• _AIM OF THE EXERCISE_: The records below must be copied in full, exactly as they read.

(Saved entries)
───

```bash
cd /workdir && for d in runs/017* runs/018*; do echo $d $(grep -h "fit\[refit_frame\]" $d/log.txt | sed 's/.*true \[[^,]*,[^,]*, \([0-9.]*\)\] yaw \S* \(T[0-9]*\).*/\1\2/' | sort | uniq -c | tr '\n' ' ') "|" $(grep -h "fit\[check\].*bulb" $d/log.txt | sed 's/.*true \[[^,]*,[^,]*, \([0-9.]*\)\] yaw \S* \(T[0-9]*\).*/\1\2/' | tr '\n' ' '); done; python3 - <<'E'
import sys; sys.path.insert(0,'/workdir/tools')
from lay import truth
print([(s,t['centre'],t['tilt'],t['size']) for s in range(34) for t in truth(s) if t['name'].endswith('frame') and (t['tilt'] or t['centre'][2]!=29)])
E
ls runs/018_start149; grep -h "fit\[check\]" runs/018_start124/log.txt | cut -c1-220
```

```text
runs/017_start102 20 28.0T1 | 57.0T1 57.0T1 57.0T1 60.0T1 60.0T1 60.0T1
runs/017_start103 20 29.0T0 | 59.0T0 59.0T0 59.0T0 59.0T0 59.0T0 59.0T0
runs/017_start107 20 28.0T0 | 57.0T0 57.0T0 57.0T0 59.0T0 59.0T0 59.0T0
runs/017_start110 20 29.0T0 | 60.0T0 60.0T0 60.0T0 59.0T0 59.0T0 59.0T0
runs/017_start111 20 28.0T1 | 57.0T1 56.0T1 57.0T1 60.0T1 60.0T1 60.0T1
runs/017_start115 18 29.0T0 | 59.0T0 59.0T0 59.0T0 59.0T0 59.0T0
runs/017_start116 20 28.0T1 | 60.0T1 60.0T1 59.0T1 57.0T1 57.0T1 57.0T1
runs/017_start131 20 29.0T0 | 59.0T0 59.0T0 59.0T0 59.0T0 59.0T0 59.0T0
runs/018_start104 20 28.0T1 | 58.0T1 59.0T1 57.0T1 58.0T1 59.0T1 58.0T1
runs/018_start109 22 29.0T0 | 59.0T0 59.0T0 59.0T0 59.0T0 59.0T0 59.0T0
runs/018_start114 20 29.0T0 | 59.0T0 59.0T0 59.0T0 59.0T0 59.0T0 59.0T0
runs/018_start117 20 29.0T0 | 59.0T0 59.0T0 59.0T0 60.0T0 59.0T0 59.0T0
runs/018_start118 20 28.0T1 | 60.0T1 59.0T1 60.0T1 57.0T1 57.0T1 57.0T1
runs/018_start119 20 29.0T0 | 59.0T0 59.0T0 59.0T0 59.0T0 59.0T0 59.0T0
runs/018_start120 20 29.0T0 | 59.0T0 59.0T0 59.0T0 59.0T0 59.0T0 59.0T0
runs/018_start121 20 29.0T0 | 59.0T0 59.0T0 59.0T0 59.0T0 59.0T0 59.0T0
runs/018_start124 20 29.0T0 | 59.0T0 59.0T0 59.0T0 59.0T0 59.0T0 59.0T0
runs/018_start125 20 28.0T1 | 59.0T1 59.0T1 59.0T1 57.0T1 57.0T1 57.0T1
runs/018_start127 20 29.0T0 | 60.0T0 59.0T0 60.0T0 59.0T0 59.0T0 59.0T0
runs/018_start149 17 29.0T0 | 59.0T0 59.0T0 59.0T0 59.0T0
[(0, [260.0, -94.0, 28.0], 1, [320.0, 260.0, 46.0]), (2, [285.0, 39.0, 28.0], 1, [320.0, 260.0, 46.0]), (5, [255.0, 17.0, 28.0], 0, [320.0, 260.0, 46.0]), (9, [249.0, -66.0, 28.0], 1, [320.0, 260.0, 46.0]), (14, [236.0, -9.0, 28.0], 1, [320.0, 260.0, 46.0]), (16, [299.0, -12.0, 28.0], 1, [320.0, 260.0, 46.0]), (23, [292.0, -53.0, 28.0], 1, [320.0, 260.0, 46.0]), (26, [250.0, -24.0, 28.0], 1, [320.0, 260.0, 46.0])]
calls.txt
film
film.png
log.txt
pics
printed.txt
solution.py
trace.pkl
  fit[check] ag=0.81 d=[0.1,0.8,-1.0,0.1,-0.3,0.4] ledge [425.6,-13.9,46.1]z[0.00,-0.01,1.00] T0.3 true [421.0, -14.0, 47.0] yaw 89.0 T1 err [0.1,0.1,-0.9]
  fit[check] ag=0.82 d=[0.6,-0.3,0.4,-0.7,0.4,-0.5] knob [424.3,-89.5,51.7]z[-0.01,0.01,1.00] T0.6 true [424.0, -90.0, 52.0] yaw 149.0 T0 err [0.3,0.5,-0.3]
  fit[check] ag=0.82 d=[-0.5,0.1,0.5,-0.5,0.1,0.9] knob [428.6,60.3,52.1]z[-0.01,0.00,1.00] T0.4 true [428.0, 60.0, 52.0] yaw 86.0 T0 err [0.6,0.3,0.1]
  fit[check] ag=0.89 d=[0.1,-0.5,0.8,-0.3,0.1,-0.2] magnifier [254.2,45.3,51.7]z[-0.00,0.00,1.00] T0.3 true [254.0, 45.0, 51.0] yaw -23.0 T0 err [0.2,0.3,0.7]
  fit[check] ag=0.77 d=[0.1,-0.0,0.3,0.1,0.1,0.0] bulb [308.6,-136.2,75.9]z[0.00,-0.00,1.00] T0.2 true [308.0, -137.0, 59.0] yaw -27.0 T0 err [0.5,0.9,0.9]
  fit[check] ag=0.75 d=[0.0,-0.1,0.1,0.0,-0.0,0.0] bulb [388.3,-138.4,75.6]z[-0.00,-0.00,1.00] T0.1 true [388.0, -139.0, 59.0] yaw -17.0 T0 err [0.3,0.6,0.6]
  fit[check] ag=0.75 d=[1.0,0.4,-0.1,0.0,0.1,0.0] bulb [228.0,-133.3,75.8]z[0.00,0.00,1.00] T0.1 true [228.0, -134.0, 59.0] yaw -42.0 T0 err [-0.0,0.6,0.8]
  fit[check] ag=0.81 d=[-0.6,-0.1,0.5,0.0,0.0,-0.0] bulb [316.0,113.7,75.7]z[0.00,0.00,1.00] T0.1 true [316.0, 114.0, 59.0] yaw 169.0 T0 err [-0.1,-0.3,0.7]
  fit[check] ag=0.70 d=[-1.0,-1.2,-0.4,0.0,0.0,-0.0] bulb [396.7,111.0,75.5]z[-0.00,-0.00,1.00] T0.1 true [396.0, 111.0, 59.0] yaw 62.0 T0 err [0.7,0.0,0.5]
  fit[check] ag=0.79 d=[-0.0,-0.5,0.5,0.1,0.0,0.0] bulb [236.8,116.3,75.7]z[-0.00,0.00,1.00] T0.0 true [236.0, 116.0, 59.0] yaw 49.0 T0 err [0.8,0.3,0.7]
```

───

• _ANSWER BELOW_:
```bash
cd /workdir && for d in runs/017* runs/018*; do echo $d $(grep -h "fit\[refit_frame\]" $d/log.txt | sed 's/.*true \[[^,]*,[^,]*, \([0-9.]*\)\] yaw \S* \(T[0-9]*\).*/\1\2/' | sort | uniq -c | tr '\n' ' ') "|" $(grep -h "fit\[check\].*bulb" $d/log.txt | sed 's/.*true \[[^,]*,[^,]*, \([0-9.]*\)\] yaw \S* \(T[0-9]*\).*/\1\2/' | tr '\n' ' '); done; python3 - <<'E'
import sys; sys.path.insert(0,'/workdir/tools')
from lay import truth
print([(s,t['centre'],t['tilt'],t['size']) for s in range(34) for t in truth(s) if t['name'].endswith('frame') and (t['tilt'] or t['centre'][2]!=29)])
E
ls runs/018_start149; grep -h "fit\[check\]" runs/018_start124/log.txt | cut -c1-220
```

```text
runs/017_start102 20 28.0T1 | 57.0T1 57.0T1 57.0T1 60.0T1 60.0T1 60.0T1
runs/017_start103 20 29.0T0 | 59.0T0 59.0T0 59.0T0 59.0T0 59.0T0 59.0T0
runs/017_start107 20 28.0T0 | 57.0T0 57.0T0 57.0T0 59.0T0 59.0T0 59.0T0
runs/017_start110 20 29.0T0 | 60.0T0 60.0T0 60.0T0 59.0T0 59.0T0 59.0T0
runs/017_start111 20 28.0T1 | 57.0T1 56.0T1 57.0T1 60.0T1 60.0T1 60.0T1
runs/017_start115 18 29.0T0 | 59.0T0 59.0T0 59.0T0 59.0T0 59.0T0
runs/017_start116 20 28.0T1 | 60.0T1 60.0T1 59.0T1 57.0T1 57.0T1 57.0T1
runs/017_start131 20 29.0T0 | 59.0T0 59.0T0 59.0T0 59.0T0 59.0T0 59.0T0
runs/018_start104 20 28.0T1 | 58.0T1 59.0T1 57.0T1 58.0T1 59.0T1 58.0T1
runs/018_start109 22 29.0T0 | 59.0T0 59.0T0 59.0T0 59.0T0 59.0T0 59.0T0
runs/018_start114 20 29.0T0 | 59.0T0 59.0T0 59.0T0 59.0T0 59.0T0 59.0T0
runs/018_start117 20 29.0T0 | 59.0T0 59.0T0 59.0T0 60.0T0 59.0T0 59.0T0
runs/018_start118 20 28.0T1 | 60.0T1 59.0T1 60.0T1 57.0T1 57.0T1 57.0T1
runs/018_start119 20 29.0T0 | 59.0T0 59.0T0 59.0T0 59.0T0 59.0T0 59.0T0
runs/018_start120 20 29.0T0 | 59.0T0 59.0T0 59.0T0 59.0T0 59.0T0 59.0T0
runs/018_start121 20 29.0T0 | 59.0T0 59.0T0 59.0T0 59.0T0 59.0T0 59.0T0
runs/018_start124 20 29.0T0 | 59.0T0 59.0T0 59.0T0 59.0T0 59.0T0 59.0T0
runs/018_start125 20 28.0T1 | 59.0T1 59.0T1 59.0T1 57.0T1 57.0T1 57.0T1
runs/018_start127 20 29.0T0 | 60.0T0 59.0T0 60.0T0 59.0T0 59.0T0 59.0T0
runs/018_start149 17 29.0T0 | 59.0T0 59.0T0 59.0T0 59.0T0
[(0, [260.0, -94.0, 28.0], 1, [320.0, 260.0, 46.0]), (2, [285.0, 39.0, 28.0], 1, [320.0, 260.0, 46.0]), (5, [255.0, 17.0, 28.0], 0, [320.0, 260.0, 46.0]), (9, [249.0, -66.0, 28.0], 1, [320.0, 260.0, 46.0]), (14, [236.0, -9.0, 28.0], 1, [320.0, 260.0, 46.0]), (16, [299.0, -12.0, 28.0], 1, [320.0, 260.0, 46.0]), (23, [292.0, -53.0, 28.0], 1, [320.0, 260.0, 46.0]), (26, [250.0, -24.0, 28.0], 1, [320.0, 260.0, 46.0])]
calls.txt
film
film.png
log.txt
pics
printed.txt
solution.py
trace.pkl
  fit[check] ag=0.81 d=[0.1,0.8,-1.0,0.1,-0.3,0.4] ledge [425.6,-13.9,46.1]z[0.00,-0.01,1.00] T0.3 true [421.0, -14.0, 47.0] yaw 89.0 T1 err [0.1,0.1,-0.9]
  fit[check] ag=0.82 d=[0.6,-0.3,0.4,-0.7,0.4,-0.5] knob [424.3,-89.5,51.7]z[-0.01,0.01,1.00] T0.6 true [424.0, -90.0, 52.0] yaw 149.0 T0 err [0.3,0.5,-0.3]
  fit[check] ag=0.82 d=[-0.5,0.1,0.5,-0.5,0.1,0.9] knob [428.6,60.3,52.1]z[-0.01,0.00,1.00] T0.4 true [428.0, 60.0, 52.0] yaw 86.0 T0 err [0.6,0.3,0.1]
  fit[check] ag=0.89 d=[0.1,-0.5,0.8,-0.3,0.1,-0.2] magnifier [254.2,45.3,51.7]z[-0.00,0.00,1.00] T0.3 true [254.0, 45.0, 51.0] yaw -23.0 T0 err [0.2,0.3,0.7]
  fit[check] ag=0.77 d=[0.1,-0.0,0.3,0.1,0.1,0.0] bulb [308.6,-136.2,75.9]z[0.00,-0.00,1.00] T0.2 true [308.0, -137.0, 59.0] yaw -27.0 T0 err [0.5,0.9,0.9]
  fit[check] ag=0.75 d=[0.0,-0.1,0.1,0.0,-0.0,0.0] bulb [388.3,-138.4,75.6]z[-0.00,-0.00,1.00] T0.1 true [388.0, -139.0, 59.0] yaw -17.0 T0 err [0.3,0.6,0.6]
  fit[check] ag=0.75 d=[1.0,0.4,-0.1,0.0,0.1,0.0] bulb [228.0,-133.3,75.8]z[0.00,0.00,1.00] T0.1 true [228.0, -134.0, 59.0] yaw -42.0 T0 err [-0.0,0.6,0.8]
  fit[check] ag=0.81 d=[-0.6,-0.1,0.5,0.0,0.0,-0.0] bulb [316.0,113.7,75.7]z[0.00,0.00,1.00] T0.1 true [316.0, 114.0, 59.0] yaw 169.0 T0 err [-0.1,-0.3,0.7]
  fit[check] ag=0.70 d=[-1.0,-1.2,-0.4,0.0,0.0,-0.0] bulb [396.7,111.0,75.5]z[-0.00,-0.00,1.00] T0.1 true [396.0, 111.0, 59.0] yaw 62.0 T0 err [0.7,0.0,0.5]
  fit[check] ag=0.79 d=[-0.0,-0.5,0.5,0.1,0.0,0.0] bulb [236.8,116.3,75.7]z[-0.00,0.00,1.00] T0.0 true [236.0, 116.0, 59.0] yaw 49.0 T0 err [0.8,0.3,0.7]
```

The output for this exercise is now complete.